The regex has five components:

1. ^every -- anchored to the start, begins with the word "every" 2. (monday|tuesday|...) -- captures the day name as group 1 3. at (\d{1,2}) -- captures the hour (1-2 digits) as group 2 4. (?::(\d{2}))? -- optionally captures minutes after a colon as group 3. The outer (?:...)? makes the entire minute portion optional, so both "9am" and "9:30am" work 5. \s*(am|pm)$ -- captures the meridiem as group 4, anchored to end

When a user types "every Tuesday at 2:30pm", the regex produces: - Group 1: "tuesday" - Group 2: "2" - Group 3: "30" - Group 4: "pm"

Then weekday_to_cron("tuesday") returns "2", parse_time("2", Some("30"), "pm") returns (14, 30), and the formatted result is "30 14 2" -- which means "at 14:30 on Tuesdays", exactly what the user asked for.

The subtle detail is caps.get(3).map(|m| m.as_str()). In Rust's regex crate, .get() returns an Option, which is None if the optional group did not participate in the match. This is how we handle "every Tuesday at 2pm" (no minutes specified) versus "every Tuesday at 2:30pm" (minutes specified). The parse_time function receives None for the minutes and defaults to zero.

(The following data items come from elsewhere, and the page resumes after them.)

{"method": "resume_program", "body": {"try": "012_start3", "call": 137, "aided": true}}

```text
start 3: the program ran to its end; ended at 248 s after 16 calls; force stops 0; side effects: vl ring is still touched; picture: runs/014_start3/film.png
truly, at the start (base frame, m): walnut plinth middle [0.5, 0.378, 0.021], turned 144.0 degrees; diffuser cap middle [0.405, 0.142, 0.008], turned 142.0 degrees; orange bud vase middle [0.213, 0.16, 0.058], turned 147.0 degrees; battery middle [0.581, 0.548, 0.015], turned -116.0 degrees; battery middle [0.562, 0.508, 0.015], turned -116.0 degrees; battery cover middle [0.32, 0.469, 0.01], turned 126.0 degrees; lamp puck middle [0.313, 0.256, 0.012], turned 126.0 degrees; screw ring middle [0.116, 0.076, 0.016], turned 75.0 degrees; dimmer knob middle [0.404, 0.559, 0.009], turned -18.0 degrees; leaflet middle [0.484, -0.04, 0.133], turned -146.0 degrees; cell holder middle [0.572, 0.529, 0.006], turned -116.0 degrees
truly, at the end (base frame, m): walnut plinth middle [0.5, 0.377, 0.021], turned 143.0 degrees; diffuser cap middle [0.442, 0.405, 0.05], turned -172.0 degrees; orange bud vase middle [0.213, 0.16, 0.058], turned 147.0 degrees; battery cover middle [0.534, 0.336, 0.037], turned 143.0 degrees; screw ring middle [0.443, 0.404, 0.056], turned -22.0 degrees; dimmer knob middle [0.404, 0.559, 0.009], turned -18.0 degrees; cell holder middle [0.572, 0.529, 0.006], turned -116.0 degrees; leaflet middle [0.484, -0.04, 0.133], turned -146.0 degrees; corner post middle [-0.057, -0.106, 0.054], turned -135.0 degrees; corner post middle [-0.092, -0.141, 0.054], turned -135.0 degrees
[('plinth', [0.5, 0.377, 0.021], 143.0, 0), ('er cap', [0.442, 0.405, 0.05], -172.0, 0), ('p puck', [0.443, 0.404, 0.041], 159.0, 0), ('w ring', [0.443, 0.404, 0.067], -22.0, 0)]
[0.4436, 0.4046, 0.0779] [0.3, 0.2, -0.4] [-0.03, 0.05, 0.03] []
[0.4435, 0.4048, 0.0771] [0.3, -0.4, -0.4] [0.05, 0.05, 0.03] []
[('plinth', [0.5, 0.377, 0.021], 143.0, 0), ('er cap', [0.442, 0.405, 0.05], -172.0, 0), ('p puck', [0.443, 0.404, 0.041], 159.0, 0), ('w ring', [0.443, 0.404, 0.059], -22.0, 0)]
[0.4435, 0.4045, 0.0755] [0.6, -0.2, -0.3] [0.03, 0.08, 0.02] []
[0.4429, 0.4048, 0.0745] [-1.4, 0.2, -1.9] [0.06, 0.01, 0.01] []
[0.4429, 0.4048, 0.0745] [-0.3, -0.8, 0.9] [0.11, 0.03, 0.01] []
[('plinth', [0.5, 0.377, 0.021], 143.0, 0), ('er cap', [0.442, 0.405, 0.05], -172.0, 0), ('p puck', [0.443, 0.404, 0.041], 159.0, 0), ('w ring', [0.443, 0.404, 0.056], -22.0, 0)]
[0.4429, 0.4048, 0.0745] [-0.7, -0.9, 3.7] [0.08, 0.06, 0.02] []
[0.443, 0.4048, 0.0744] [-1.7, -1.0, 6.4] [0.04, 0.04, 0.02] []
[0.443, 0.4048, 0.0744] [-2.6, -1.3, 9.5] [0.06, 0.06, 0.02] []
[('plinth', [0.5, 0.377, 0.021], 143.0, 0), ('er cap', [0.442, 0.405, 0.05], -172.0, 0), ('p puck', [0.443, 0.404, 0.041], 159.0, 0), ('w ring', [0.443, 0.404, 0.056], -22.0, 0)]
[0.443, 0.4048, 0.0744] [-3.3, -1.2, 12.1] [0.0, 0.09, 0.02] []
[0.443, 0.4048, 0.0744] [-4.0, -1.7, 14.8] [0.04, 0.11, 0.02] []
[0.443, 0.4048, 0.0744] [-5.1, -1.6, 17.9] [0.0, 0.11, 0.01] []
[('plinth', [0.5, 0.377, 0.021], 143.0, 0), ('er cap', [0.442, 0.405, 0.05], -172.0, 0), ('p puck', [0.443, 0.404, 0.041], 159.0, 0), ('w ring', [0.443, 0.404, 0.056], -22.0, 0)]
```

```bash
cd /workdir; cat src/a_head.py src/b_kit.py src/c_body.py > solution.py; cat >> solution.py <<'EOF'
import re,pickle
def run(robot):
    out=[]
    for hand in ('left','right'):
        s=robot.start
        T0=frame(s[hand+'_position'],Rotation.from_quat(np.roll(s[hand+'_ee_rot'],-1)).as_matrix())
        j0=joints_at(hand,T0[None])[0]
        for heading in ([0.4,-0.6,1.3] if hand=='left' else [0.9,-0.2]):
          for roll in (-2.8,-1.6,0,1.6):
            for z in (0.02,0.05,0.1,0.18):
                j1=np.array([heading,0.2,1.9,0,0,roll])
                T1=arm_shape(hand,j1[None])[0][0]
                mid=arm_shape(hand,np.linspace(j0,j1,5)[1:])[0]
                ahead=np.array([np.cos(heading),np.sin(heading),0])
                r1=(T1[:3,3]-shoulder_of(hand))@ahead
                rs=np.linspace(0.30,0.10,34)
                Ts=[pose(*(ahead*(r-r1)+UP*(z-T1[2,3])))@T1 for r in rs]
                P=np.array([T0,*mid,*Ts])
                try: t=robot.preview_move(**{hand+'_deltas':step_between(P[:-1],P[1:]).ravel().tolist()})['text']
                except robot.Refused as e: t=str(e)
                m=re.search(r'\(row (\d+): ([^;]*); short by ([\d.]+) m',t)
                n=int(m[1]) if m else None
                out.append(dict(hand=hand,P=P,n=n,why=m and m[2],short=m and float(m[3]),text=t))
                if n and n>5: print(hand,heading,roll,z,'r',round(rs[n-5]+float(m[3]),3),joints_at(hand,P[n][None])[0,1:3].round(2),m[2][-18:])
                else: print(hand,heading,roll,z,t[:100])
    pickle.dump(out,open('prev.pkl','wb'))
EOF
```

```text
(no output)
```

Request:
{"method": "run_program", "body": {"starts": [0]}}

The parse_time Helper: AM/PM Without Tears

Time parsing sounds trivial until you remember that 12am is midnight, 12pm is noon, and everyone gets confused by both. Here is the helper:

fn parse_time(hour_str: &str, min_str: Option<&str>, ampm: &str) -> AppResult<(u32, u32)> {
    let mut hour: u32 = hour_str
        .parse()
        .map_err(|_| AppError::Validation("Invalid hour".to_string()))?;
    let minute: u32 = min_str
        .unwrap_or("0")
        .parse()
        .map_err(|_| AppError::Validation("Invalid minute".to_string()))?;
    if ampm == "pm" && hour != 12 {
        hour += 12;
    } else if ampm == "am" && hour == 12 {
        hour = 0;
    }
    Ok((hour, minute))
}

The AM/PM conversion logic has exactly two special cases:

  • PM and hour is not 12: Add 12. So 2pm becomes 14, 11pm becomes 23. But 12pm stays 12 (noon).
  • AM and hour is 12: Set to 0. So 12am becomes 0 (midnight). All other AM hours stay as-is.

Every other combination falls through unchanged: 9am stays 9, 12pm stays 12, 1pm becomes 13. Four lines of logic cover all twelve-to-twenty-four-hour conversions correctly.

The min_str.unwrap_or("0") handles the case where minutes were not specified. "Every day at 9am" becomes hour 9, minute 0 -- which formats to the cron expression 0 9 *.

We considered adding validation (rejecting hour > 12, minute > 59), but the regex already constrains input to 1-2 digit hours and exactly 2-digit minutes. If someone manages to type "every day at 99:99pm", the regex will not match, and they will hit the fallback error message instead. The validation is structural, not conditional.

Weekday Mapping: Simple but Correct

fn weekday_to_cron(day: &str) -> &str {
    match day {
        "sunday" => "0", "monday" => "1", "tuesday" => "2",
        "wednesday" => "3", "thursday" => "4", "friday" => "5",
        "saturday" => "6", _ => "0",
    }
}

This function maps English day names to cron day-of-week numbers. The only subtlety is the numbering convention: in standard cron, Sunday is 0 and Saturday is 6. Some cron implementations use 7 for Sunday as well, but we stick with the POSIX standard because our scheduler engine uses the cron Rust crate, which follows POSIX.

The _ => "0" default is a safety net that should never trigger in practice, because the calling regex only matches the seven exact day names. But Rust's exhaustive match analysis requires handling all cases, and defaulting to Sunday is a reasonable fallback.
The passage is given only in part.